Diabetes mellitus is the most common metabolic disorder, affecting hundreds of millions of people worldwide. This multifactorial disease is influenced by genetic background, age, and lifestyle. Despite extensive research and significant advances that have improved treatments for both type 1 (T1D) and type 2 diabetes (T2D), critical knowledge gaps remain, particularly in understanding the molecular processes underlying the disease.
Our research focuses on uncovering the molecular mechanisms linking these risk factors to metabolic dysfunction. Specifically, we study pancreatic alpha and beta cells, which play central roles in glucose regulation by secreting glucagon and insulin, respectively, to maintain stable blood sugar levels throughout the day.
A major area of interest in our lab is exploring how aging increases susceptibility to metabolic decline, insulin resistance, and the development of T2D. We investigate the effects of aging on pancreatic alpha and beta cells through multiple approaches, including the analysis of DNA methylation patterns and cellular senescence. Additionally, we study the role of telomere shortening, a hallmark of aging, on metabolic decline using a novel mouse model with human-length telomeres. As part of this work, we employ advanced technologies such as nanopore sequencing in collaboration with the lab of Yehuda (Dudy) Tzfati (Hebrew University, Life Sciences).

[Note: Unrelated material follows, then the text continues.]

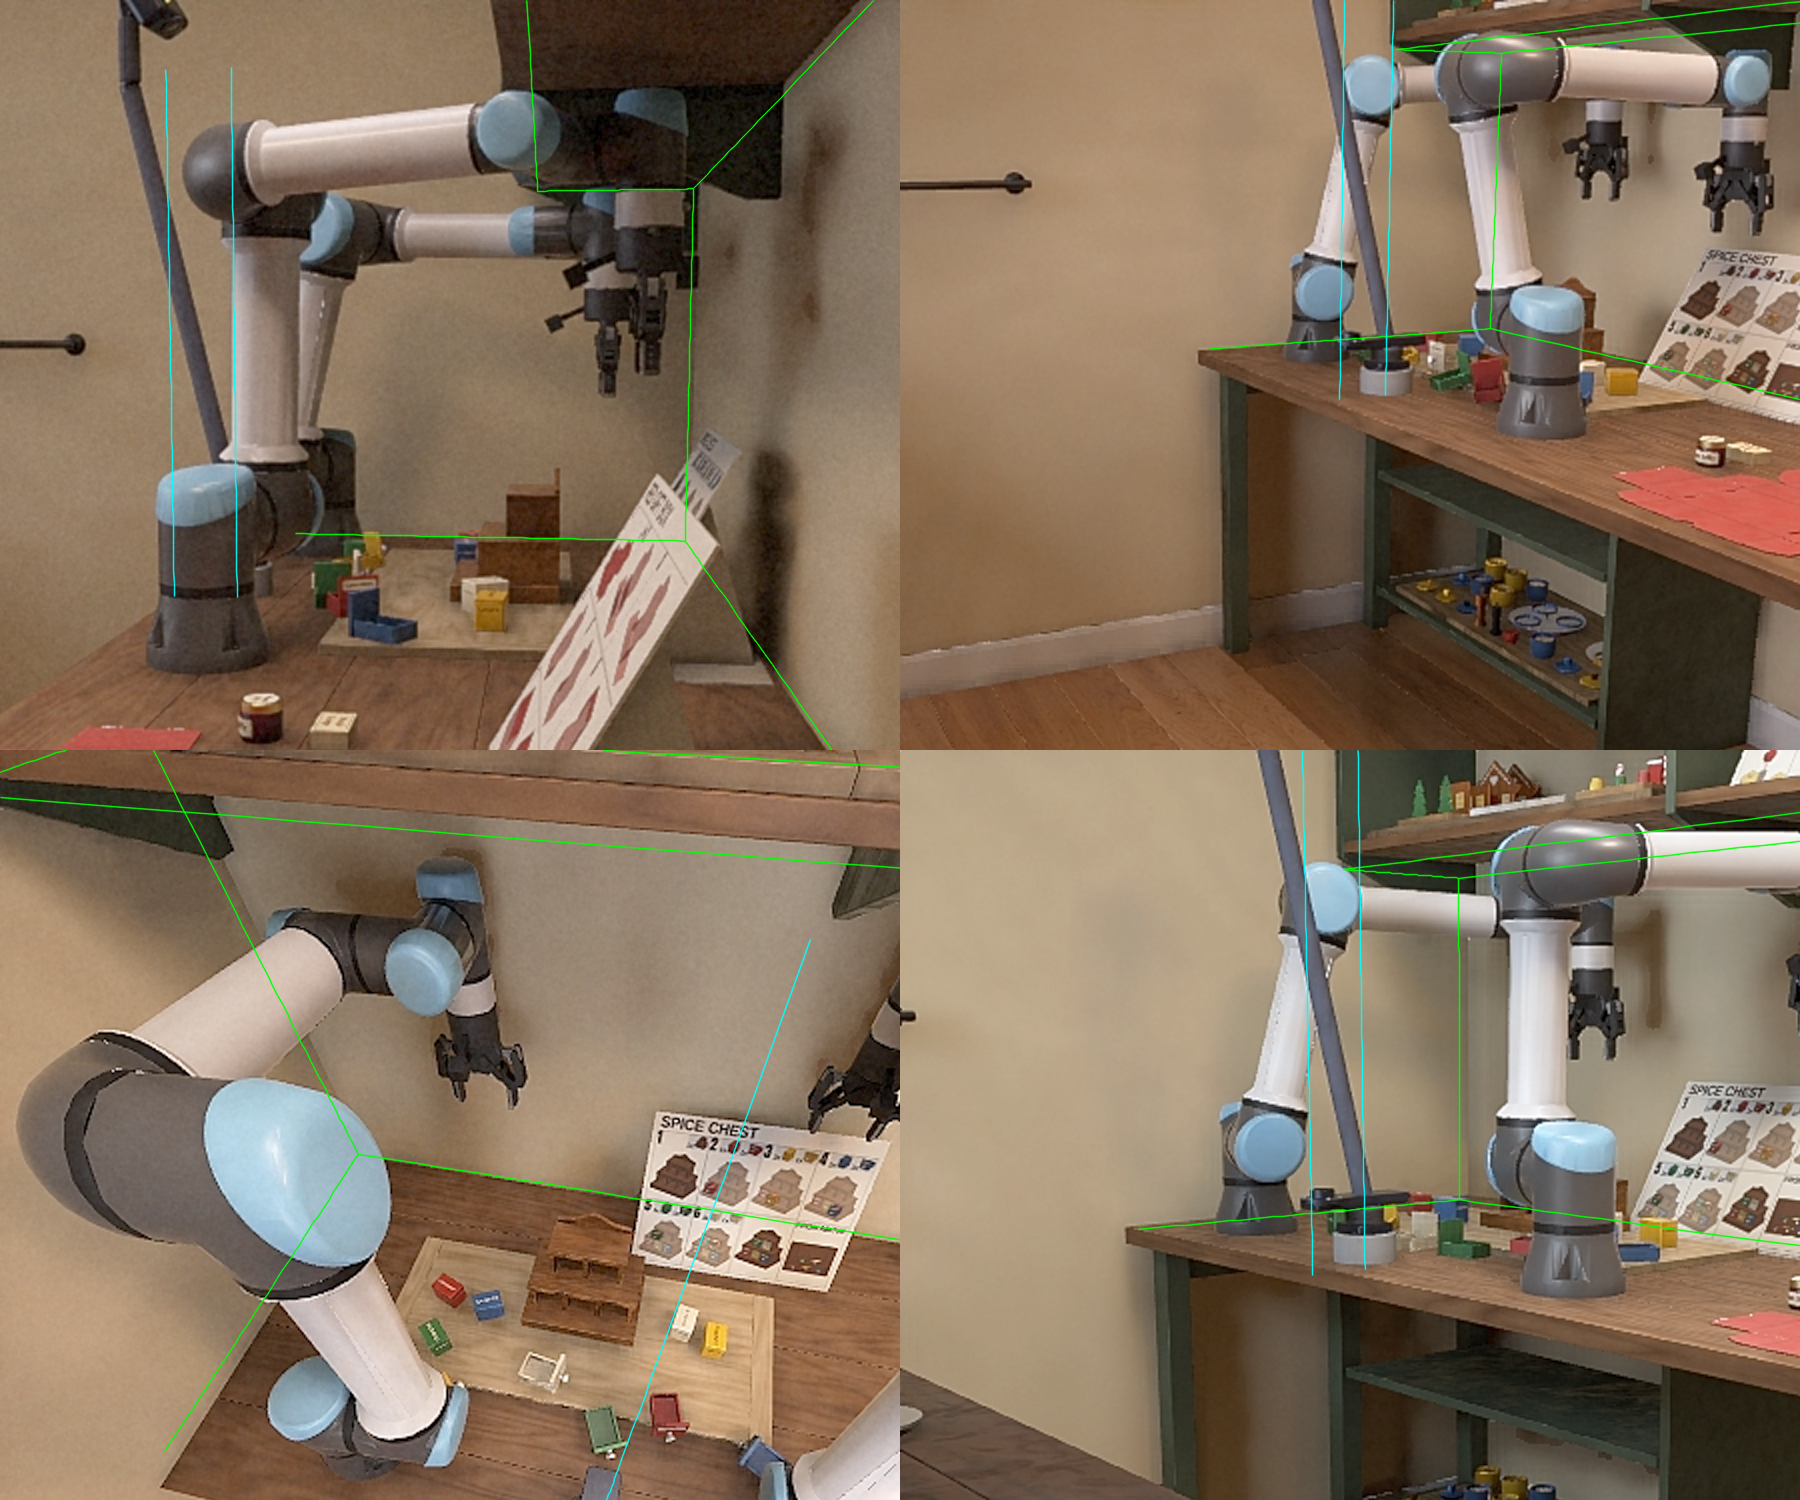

In addition, our lab works together with Ben Glaser (Hadassah Medical Center, Endocrinology) and closely collaborates with Yuval Dor (our department). We also have ongoing partnerships with Prof. Klaus Kaestner's group at the University of Pennsylvania, focusing on age-related changes in alpha and beta cells, which incorporate genomic analysis of a large pool of human samples from the PANC-DB data repository.
Through these partnerships and collaborative efforts, we aim to address critical knowledge gaps and provide new insights into therapeutic strategies for diabetes and age-related metabolic diseases.